Aber was ist dieses Weiß vor meinen Augen? Blendend, gleißend, künstlich wie ein Zahnpasta-Lächeln nach dem Bleeching.
Mir kommen die ganzen Himmel-Hölle-Witze in den Sinn. Wenn es im Himmel so langweilig ist, sage ich ab und nehme die Alternative. Vielleicht liegt es daran, dass ich auf dem Rücken liege und an eine weiße Decke starre. Titanoxid-Weiß mit Neonröhren-Beleuchtung.
„Frau Grube, sind Sie wach?“
Wer will das wissen.
„Frau Grube, hören Sie mich?“
Nein, ich höre ihn nicht. Ich drehe auch den Kopf nicht. Ich will nicht sehen, wer da neben mir steht.

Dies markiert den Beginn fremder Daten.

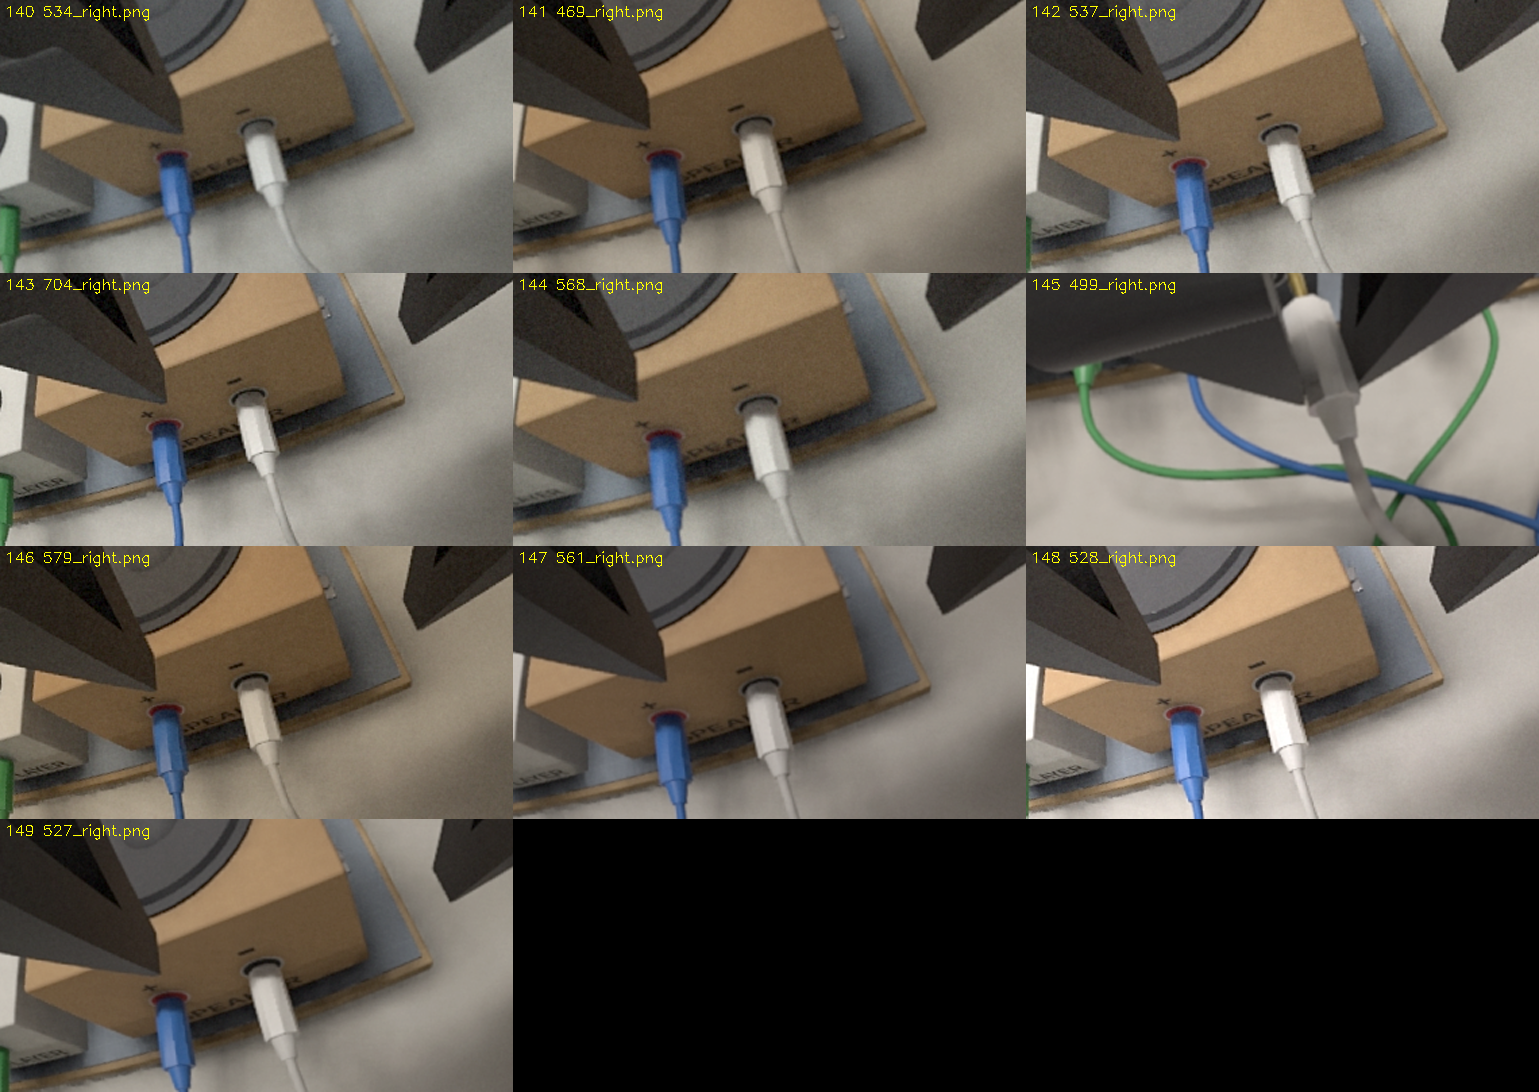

„Frau Grube, ich sehe, dass Sie wach sind. Sie haben unglaubliches Glück gehabt. Bis auf die Gehirnerschütterung, ein paar Schürfwunden und zwei angebrochene Rippen sind Sie völlig in Ordnung.“
Glück ist Definitionssache. Wenn das kein Geistwesen mit schlechtem Humor ist, das da zu mir spricht, bin ich nach wie vor lebendig. Also starre ich tatsächlich schon die ganze Zeit an die Decke eines Krankenhauszimmers. Ich schließe die Augen. Dunkel.
„Frau Grube, wie fühlen Sie sich?“
Ich will mich zur Wand drehen. Aber es tut weh. Körper, eindeutig. Überall schmerzender Körper. Pulsierendes Stechen im Kopf. Ich bin selbst für einen sauberen Abgang zu mittelmäßig.